The collapse of Glasgow's attempt to sign up care homes for a new deal on residential care for the elderly has left the city council's plans in disarray.
But it will affect other councils too. Glasgow's own report on the plans stated that if the rates it offered were agreed, they would quickly be replicated by other councils. But the rates were not agreed.
The council has tried to portray care home owners as deliberately disrupting the tendering process, by making excessive and unsustainable demands. But more than half of the city's existing care providers said they were unable to provide care at the current price, some demanding up to 48 per cent more.
The council was faced with a crisis, social work chief David Williams warned. It risked running out of nursing care for the city's most vulnerable older people in under six months.
Those suspicious of private provision might accept the council's view that home owners had worked together to thwart efforts to get the best value for council tax payers.

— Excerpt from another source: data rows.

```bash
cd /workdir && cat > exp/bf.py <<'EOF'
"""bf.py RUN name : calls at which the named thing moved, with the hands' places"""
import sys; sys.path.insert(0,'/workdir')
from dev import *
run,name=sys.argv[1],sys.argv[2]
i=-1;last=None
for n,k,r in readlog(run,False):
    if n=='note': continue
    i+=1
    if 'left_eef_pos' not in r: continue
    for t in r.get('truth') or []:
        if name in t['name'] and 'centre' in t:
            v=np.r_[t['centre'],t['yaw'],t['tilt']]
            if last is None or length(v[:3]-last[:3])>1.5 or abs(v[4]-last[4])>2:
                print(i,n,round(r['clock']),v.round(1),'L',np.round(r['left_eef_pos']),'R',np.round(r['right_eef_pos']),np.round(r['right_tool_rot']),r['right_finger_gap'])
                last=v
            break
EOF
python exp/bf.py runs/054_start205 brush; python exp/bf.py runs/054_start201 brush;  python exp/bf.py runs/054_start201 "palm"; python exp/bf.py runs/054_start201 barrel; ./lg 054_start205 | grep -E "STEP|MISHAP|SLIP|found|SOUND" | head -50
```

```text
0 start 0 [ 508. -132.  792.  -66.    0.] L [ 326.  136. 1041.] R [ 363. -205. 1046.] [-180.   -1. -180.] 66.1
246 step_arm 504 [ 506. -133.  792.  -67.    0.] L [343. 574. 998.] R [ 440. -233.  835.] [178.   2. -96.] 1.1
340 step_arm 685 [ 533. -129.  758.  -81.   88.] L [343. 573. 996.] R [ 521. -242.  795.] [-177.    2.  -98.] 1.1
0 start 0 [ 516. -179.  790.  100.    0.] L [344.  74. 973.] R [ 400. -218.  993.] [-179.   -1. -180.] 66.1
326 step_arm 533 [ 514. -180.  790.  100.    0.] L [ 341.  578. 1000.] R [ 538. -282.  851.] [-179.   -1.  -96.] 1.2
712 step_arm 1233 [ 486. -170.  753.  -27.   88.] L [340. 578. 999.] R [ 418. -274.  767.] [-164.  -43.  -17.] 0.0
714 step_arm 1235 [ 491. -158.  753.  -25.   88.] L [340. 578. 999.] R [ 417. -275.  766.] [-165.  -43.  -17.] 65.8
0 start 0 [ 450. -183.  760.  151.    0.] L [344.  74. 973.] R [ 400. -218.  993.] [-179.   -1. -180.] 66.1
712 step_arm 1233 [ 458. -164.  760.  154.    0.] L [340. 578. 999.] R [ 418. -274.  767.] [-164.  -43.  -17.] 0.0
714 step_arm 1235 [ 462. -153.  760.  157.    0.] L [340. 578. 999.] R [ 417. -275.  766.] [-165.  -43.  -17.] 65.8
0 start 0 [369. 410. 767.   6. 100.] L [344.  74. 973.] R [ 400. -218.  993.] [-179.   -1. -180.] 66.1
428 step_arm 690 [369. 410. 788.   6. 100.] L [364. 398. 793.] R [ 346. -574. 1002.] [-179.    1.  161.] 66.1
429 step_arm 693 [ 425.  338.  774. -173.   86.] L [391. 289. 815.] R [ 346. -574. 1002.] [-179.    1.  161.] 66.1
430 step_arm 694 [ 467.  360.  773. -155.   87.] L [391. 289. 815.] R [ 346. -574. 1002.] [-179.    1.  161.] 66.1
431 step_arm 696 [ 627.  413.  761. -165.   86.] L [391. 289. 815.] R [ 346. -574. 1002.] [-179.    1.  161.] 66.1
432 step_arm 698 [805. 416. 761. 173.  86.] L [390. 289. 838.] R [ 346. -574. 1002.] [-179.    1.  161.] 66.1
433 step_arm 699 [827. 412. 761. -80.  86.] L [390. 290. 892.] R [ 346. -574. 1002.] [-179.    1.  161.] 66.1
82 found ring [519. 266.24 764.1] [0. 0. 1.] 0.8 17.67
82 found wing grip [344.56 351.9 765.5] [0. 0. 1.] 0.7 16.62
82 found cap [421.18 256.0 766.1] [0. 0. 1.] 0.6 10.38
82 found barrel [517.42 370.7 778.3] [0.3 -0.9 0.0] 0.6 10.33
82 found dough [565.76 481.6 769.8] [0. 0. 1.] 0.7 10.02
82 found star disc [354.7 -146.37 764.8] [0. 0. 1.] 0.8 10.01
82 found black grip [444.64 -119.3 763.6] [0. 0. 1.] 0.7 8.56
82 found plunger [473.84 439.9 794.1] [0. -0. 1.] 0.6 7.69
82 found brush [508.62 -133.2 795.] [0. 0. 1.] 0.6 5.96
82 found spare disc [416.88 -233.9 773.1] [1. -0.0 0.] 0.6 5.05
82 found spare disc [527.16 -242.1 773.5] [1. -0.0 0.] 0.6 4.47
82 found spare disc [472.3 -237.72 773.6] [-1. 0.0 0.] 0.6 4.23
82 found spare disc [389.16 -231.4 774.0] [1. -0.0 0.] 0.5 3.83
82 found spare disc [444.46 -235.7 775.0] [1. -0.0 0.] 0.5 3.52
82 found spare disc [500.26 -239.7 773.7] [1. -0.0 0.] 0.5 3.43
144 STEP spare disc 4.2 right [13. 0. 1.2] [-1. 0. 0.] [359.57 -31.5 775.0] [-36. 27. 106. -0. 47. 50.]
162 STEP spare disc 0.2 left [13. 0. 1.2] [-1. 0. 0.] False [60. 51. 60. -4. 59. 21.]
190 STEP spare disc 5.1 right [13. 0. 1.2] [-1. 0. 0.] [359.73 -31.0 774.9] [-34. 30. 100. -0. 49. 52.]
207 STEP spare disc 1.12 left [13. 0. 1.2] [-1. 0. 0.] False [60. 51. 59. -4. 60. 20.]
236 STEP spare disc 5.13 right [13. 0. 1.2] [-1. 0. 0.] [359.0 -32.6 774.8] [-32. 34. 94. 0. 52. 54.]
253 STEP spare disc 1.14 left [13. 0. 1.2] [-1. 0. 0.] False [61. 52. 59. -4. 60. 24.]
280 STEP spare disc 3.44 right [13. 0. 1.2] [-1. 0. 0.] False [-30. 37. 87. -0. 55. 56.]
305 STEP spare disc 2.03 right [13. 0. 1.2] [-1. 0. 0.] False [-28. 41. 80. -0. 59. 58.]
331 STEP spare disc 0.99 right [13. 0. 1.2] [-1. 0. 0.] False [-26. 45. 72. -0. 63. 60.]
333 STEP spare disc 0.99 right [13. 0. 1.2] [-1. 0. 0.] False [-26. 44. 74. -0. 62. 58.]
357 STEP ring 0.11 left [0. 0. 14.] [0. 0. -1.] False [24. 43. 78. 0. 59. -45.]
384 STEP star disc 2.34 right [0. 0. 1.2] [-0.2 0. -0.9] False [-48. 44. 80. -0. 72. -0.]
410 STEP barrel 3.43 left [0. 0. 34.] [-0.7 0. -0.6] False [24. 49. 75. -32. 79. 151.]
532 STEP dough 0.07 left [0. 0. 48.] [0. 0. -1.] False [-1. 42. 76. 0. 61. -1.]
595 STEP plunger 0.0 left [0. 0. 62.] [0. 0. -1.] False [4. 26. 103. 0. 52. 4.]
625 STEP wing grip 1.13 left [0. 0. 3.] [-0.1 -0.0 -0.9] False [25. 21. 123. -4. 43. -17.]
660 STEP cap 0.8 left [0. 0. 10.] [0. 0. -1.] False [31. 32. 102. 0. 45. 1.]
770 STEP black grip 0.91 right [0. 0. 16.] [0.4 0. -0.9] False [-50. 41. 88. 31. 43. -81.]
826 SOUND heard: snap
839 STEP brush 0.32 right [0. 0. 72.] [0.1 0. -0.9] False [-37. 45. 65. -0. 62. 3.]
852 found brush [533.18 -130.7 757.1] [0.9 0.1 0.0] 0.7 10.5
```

The council also says Scottish Care, which represents care home owners, has exaggerated the cost of its in-house care. Private providers are angry the council spends more on this than it is willing to pay suppliers. The council admits in-house costs more, but disputes the difference is large.
Scottish Care argues Glasgow refused to recognise the true cost of providing care to its most vulnerable citizens and the need to pay care staff fairly for the skilled work they do.
This is not a new debate: Earlier this year a Scottish Government report warned underfunding residential care could lead to firms going bust, cause difficulty in retaining quality staff and a general decrease in the level of services.
Glasgow is now asking for guidance from ministers - who asked for local commissioning of elderly care - and such guidance has been promised by the end of the year. And are cash-strapped councils trying to underfund it? The logic of a tender process is that a public body can get good value through the private and voluntary sector competing against each other to provide the best price, to get the work.
It relies on driving the price down on the basis that one firm will undercut another to gain a competitive advantage. But there were hardly any takers. If you believe in market forces at all, the very fact that mechanism has failed is a sign that Glasgow has got its offer badly wrong.